Voorzitter op vrijdag: "Wij moeten alle vrees overwinnen en AI integreren in ons leven en dus ook in ons beroep"
Deontologie-advies Advies 711
De meldingsplicht en de termijn van één maand bedoeld in artikel 109 van de Codex laten de stafhouder toe tijdig kennis te krijgen van een mogelijk disfunctioneren van het kantoor, insolventie-, tuchtrechtelijke of andere problemen, … zodat hij hierin desgevallend kan tussenkomen om tot een oplossing te komen bij een mogelijk onderliggend probleem. Dit sluit echter niet de mogelijkheid van een advocaat uit om de gerechtelijke weg te bewandelen. De stafhouder kan de toegang tot de rechter niet verhinderen of beperken. Die ratio legis van artikel 109 van de Codex brengt met zich mee dat de appreciatie van de hoogdringendheid (die een uitzondering vormt op de wachttermijn van één maand) in eer en geweten toekomt aan de betrokken advocaat. Hij mag hiervan geen misbruik maken.
Merve Köse
Dominique Dombret
Vraag
Een advocaat van uw balie meldt u overeenkomstig artikel 109 van de Codex een confrater te willen dagvaarden. Hij stelt geen maand te kunnen wachten om over te gaan tot de procedure en beroept zich hiervoor op de ‘gemotiveerde hoogdringendheid’ zoals bepaald in artikel 109, derde alinea.

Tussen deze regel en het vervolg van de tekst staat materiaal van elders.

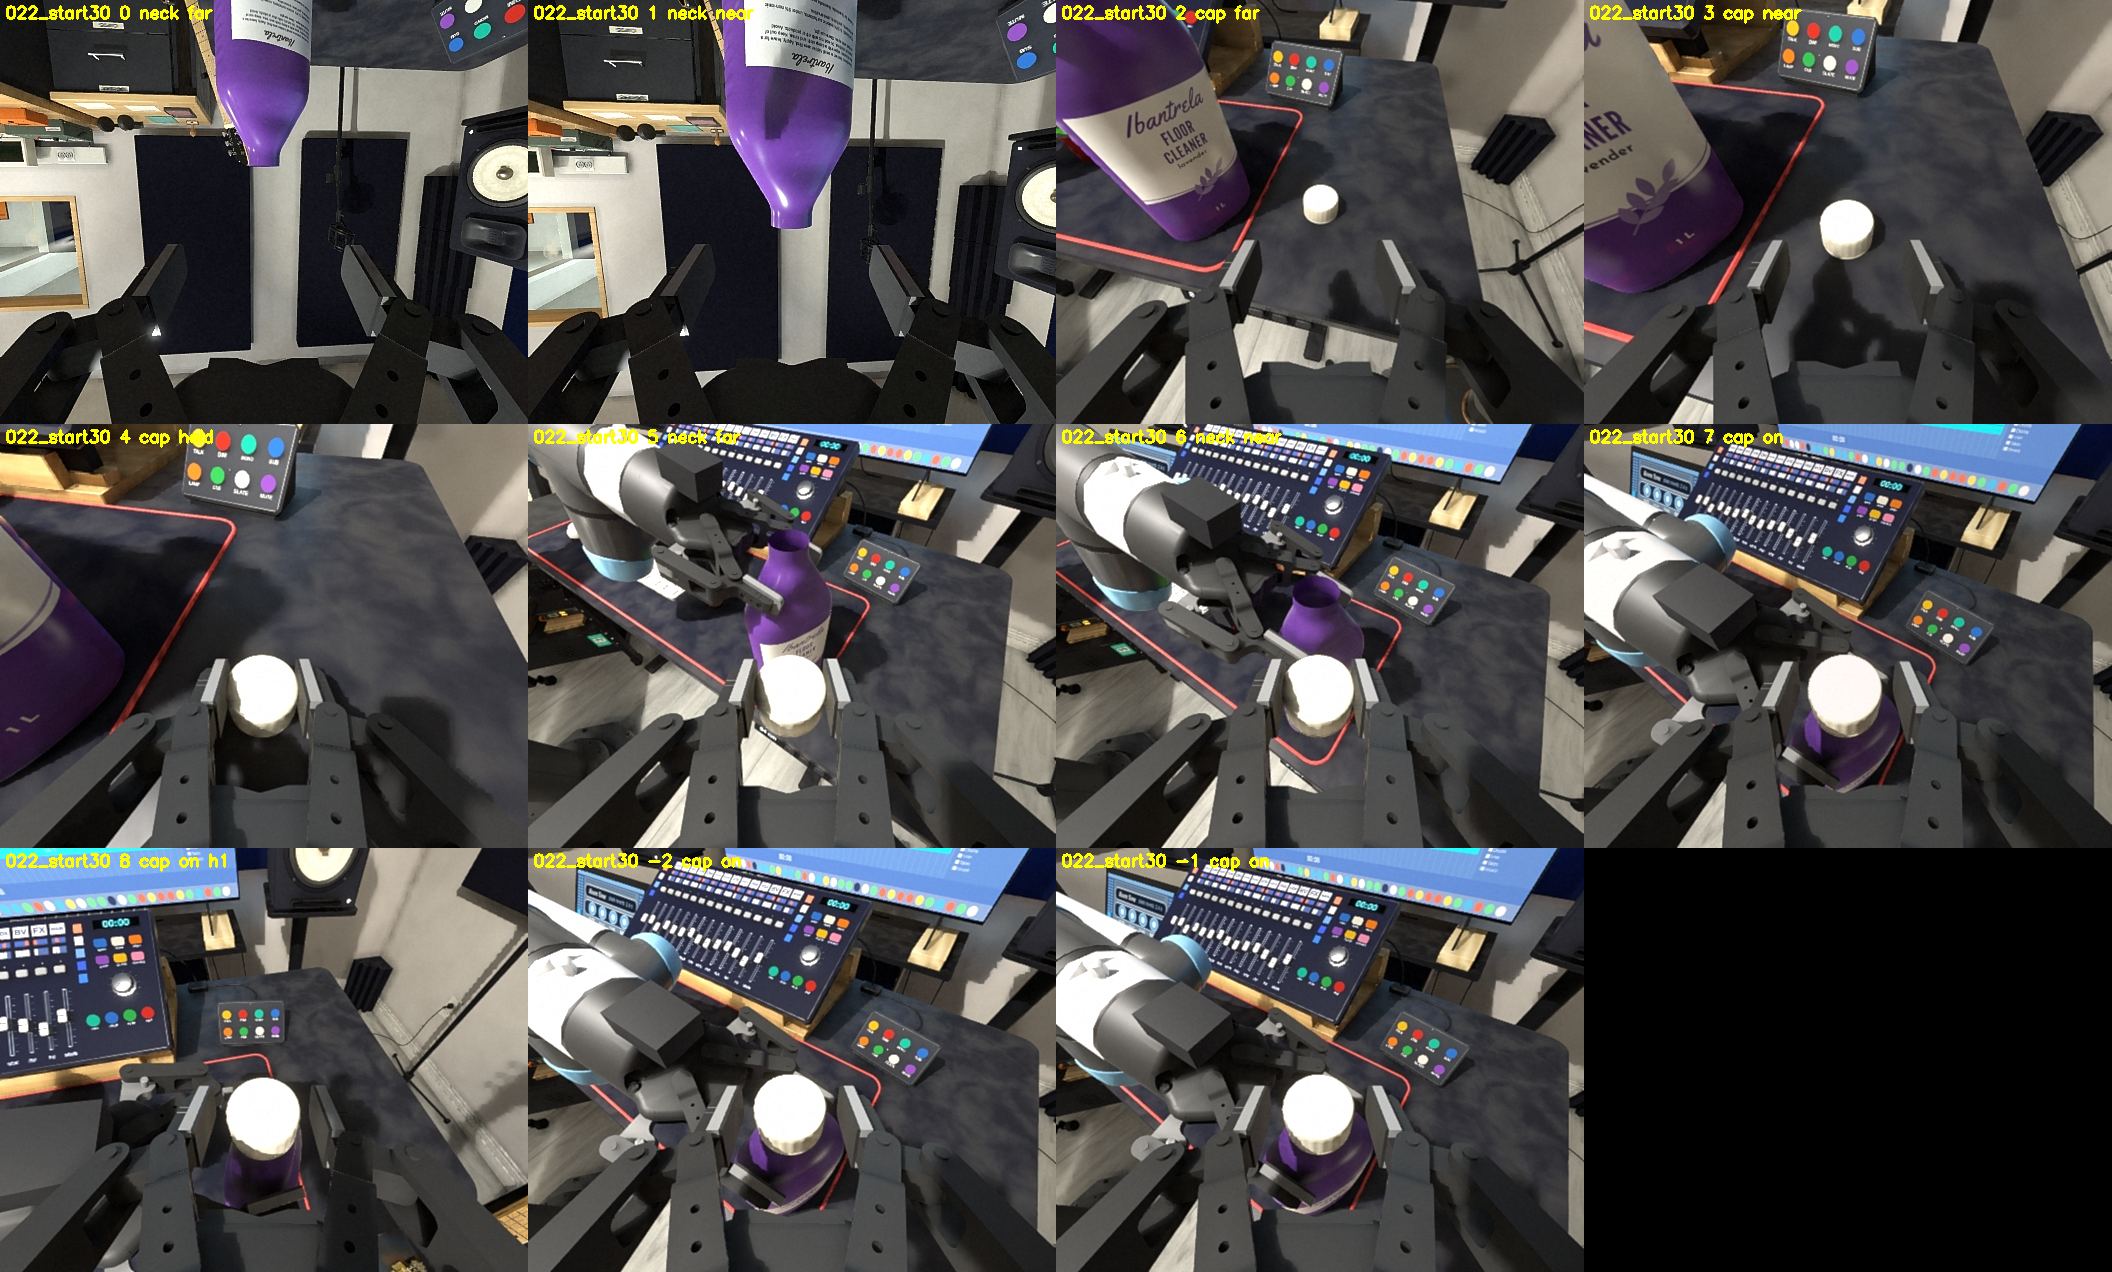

De advocaat meent dat de advocaat zelf die hoogdringendheid kan beoordelen en dat dit niet noodzakelijk door de stafhouder dient te gebeuren. U bent er echter steeds vanuit gegaan dat dit toekomt aan de stafhouder.
U vraagt of de advocaat zelf mag beslissen over de aanwezigheid van hoogdringendheid en dus zelf kan beslissen om de procedure te starten zonder de wachttijd van één maand in acht te nemen.
Advies
De meldingsplicht en de termijn van één maand bedoeld in artikel 109 van de Codex laten de stafhouder toe tijdig kennis te krijgen van een mogelijk disfunctioneren van het kantoor, insolventie-, tuchtrechtelijke of andere problemen, … zodat hij hierin desgevallend kan tussenkomen om tot een oplossing te komen bij een mogelijk onderliggend probleem. Dit sluit echter niet de mogelijkheid van een advocaat uit om de gerechtelijke weg te bewandelen. De stafhouder kan de toegang tot de rechter niet verhinderen of beperken.
Die ratio legis van artikel 109 van de Codex brengt met zich mee dat de appreciatie van de hoogdringendheid in eer en geweten toekomt aan de betrokken advocaat. Het spreekt voor zich dat hij hiervan geen misbruik mag maken. Hij dient dan ook de hoogdringendheid volgens artikel 109, derde alinea te motiveren.
Mocht u van oordeel zijn dat er geen sprake zou zijn van kennelijke hoogdringendheid, kan u de advocaat deontologisch aanspreken en hem desgevallend in tucht vervolgen. U kan hem evenwel niet verbieden de rechtsvordering in te leiden, een strafklacht in te dienen of een gerechtelijke bewarende maatregel te nemen tegen een confrater.